Voters on the left and the right of the political spectrum have both taken to the streets to protest the state of politics in this country over the last two years. And most political observers agree: People are angry. Very angry.
But is the anger we see today really as unprecedented as some would lead you to believe? And is it really what’s driving the political mood heading into 2012?
Those who watch these things are skeptical.
“I don’t buy it,” Democratic pollster John Anzalone said. “Voter anger was the Vietnam era, the civil rights era. Even the gas lines of the 70s and hyperinflation during [former President Jimmy] Carter; that was anger. We have ‘Occupy Wall Street’, but this is no Kent State.”

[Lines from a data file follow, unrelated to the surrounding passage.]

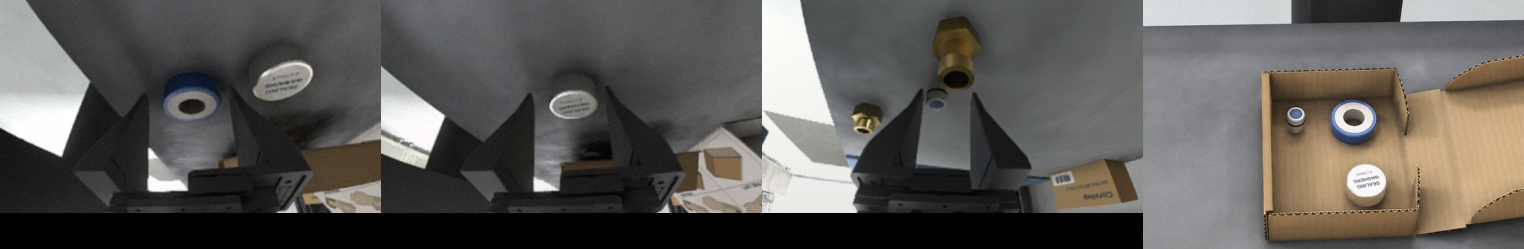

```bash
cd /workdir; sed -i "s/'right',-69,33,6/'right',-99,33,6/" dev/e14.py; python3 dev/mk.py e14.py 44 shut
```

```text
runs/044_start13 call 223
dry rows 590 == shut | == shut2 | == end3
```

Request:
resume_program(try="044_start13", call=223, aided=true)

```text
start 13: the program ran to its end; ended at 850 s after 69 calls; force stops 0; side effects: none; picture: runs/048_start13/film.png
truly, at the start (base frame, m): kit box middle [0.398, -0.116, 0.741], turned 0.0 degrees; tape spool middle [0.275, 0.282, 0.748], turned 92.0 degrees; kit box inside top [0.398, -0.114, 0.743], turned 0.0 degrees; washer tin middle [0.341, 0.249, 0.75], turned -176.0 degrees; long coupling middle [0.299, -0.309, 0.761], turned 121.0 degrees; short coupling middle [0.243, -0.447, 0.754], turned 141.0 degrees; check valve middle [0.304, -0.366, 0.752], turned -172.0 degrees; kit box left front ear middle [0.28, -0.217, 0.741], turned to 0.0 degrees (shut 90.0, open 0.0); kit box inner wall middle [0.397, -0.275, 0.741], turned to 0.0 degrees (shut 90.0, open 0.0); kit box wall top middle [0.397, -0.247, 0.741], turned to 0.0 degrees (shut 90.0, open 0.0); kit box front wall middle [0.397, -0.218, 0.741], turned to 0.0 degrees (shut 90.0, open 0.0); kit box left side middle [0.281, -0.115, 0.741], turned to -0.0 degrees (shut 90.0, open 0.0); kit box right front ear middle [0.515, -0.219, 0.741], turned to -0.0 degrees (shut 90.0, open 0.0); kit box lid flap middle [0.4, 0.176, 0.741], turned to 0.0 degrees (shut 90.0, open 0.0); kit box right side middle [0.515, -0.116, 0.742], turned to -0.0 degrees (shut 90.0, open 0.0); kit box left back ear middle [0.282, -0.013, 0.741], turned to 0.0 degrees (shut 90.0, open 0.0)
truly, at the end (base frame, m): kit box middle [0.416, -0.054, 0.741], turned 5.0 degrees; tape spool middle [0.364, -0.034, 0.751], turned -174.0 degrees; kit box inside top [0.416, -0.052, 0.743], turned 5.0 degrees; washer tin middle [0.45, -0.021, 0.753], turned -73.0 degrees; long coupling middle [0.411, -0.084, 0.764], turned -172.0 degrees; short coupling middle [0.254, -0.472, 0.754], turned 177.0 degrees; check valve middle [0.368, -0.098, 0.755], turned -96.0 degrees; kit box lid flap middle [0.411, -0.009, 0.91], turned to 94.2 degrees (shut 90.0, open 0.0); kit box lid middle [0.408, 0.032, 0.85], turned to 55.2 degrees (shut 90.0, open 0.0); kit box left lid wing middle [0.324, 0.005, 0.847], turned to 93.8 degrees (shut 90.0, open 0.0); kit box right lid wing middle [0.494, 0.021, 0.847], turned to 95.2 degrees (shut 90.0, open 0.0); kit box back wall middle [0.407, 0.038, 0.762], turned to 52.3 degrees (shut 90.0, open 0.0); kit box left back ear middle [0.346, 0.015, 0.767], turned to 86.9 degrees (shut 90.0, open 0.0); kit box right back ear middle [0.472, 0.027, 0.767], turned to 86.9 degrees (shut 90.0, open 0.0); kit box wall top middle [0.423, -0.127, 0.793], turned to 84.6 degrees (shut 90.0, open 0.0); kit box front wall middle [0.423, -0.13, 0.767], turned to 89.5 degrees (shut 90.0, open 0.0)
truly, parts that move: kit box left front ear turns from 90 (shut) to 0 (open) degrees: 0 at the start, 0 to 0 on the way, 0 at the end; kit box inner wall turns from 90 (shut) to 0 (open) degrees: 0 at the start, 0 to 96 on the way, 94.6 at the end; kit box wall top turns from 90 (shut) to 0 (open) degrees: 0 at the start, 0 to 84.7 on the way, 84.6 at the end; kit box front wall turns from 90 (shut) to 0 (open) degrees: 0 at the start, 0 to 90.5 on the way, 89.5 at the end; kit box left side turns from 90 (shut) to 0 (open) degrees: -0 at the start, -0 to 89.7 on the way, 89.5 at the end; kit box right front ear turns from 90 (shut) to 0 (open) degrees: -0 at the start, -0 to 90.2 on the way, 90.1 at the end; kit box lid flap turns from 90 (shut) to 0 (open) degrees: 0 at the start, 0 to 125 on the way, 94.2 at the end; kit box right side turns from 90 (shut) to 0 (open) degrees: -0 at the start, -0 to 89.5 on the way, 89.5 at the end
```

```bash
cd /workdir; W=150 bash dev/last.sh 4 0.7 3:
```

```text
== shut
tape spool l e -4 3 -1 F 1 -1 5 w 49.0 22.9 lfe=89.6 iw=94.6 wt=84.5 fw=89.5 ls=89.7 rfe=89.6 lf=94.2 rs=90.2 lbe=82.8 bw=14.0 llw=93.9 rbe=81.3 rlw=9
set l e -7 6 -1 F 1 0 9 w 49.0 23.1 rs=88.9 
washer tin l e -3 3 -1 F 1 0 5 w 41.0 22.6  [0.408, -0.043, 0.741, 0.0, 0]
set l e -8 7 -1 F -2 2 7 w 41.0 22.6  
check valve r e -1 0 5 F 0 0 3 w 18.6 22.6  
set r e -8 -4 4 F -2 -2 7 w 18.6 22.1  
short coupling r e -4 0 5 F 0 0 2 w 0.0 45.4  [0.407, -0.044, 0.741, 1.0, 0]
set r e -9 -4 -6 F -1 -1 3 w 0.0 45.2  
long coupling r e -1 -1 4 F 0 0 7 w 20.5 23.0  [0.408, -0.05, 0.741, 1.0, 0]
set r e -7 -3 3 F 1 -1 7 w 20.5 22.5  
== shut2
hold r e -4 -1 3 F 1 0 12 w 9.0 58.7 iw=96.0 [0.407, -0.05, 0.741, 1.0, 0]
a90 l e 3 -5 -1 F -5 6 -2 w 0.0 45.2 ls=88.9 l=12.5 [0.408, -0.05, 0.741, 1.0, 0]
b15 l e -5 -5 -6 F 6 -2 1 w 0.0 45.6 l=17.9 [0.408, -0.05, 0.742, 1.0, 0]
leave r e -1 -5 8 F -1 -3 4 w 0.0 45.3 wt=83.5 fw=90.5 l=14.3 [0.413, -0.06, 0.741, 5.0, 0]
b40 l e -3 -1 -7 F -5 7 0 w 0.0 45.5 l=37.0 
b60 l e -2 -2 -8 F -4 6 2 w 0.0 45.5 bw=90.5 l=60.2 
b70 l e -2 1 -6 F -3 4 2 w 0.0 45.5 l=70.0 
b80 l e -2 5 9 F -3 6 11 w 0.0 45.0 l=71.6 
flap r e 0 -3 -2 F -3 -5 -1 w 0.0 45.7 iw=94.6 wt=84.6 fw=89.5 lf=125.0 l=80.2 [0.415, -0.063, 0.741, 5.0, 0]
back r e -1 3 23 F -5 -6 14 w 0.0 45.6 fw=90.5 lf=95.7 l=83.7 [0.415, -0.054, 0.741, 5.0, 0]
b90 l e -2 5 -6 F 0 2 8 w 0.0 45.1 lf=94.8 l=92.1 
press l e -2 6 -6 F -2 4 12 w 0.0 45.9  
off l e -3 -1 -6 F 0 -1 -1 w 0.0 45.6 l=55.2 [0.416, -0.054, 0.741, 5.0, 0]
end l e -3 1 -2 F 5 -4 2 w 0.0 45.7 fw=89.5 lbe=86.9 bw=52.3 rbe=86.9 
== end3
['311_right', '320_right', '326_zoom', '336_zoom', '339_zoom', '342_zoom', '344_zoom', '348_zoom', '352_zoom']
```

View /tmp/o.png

In a Washington Post-ABC News poll 31 percent of people said they are angry with the way the federal government is working – a new high for the poll, going back to 1992. Similarly, the Pew Research Center showed in August that 26 percent of people said they were angry. That was also a new high, going back more than a decade.
But the Post and Pew polls both show far more people expressing disenchantment using less-aggressive terms — 49 percent in the Post poll say they are merely “dissatisfied but not angry,” while 60 percent in the Pew Poll said they were “frustrated.”
Those are also record highs, but Anzalone said that they speak to the fact that the prevailing political sentiment in the country today is more disgust than anger. He added that the high levels of economic anxiety when combined with the political divisiveness that has consumed the country is what’s genuinely unprecedented.
“The combination is lethal and dangerous for politicians,” he said. “We saw a big swing in 2008 and then 2010 and we may see another swing in 2012, which will include primary losses for Republicans....and then maybe a Democratic House again, or at least gains.”
(It should be noted that, while Anzalone sees Democratic gains in the House, Republicans think they have a good shot at retaking the Senate and the White House. In truth, nobody knows how the current state of affairs will translate into votes cast in 2012.)
What we do know is that voter anger matters. In the last two elections that featured big swings toward Republicans — 1994 and 2010 — at least three-quarters of those who described themselves as “angry” voted for the GOP. In 1992 – a good year for Democrats — 56 percent of angry voters sided with their party, according to exit polling.
Anger is a powerful thing, because it motivates voters to show up at the polls. But the fact that less than one in three Americans identify themselves as angry suggests that the emotion won’t be the single motivating factor in 2012.
Instead, what is driving voters today is more of a general discontent. (“The sort of general malaise that only the genius possess and the insane lament.” — Dr. Evil.) The vast majority of people don’t like Congress and don’t believe government is performing its duties, but even a majority of these people don’t ascribe “anger” as one of their primary emotions.
True, some polling shows much higher levels of anger. A CNN/Opinion Research poll recently showed 72 percent of people describing themselves as angry, but when given a chance to use a similar word that isn’t as harsh, people generally opt for it. Hence the higher numbers for “dissatisfied but not angry” in the Post-ABC poll and “frustrated” in the Pew poll.
Former Republican National Committeeman David Norcross said frustration is a step toward anger, however. “Absence of leadership and the polarized philosophies lead to frustration, which leads to anger,” he argued. “All of which is overlaid by economic concern for our future.”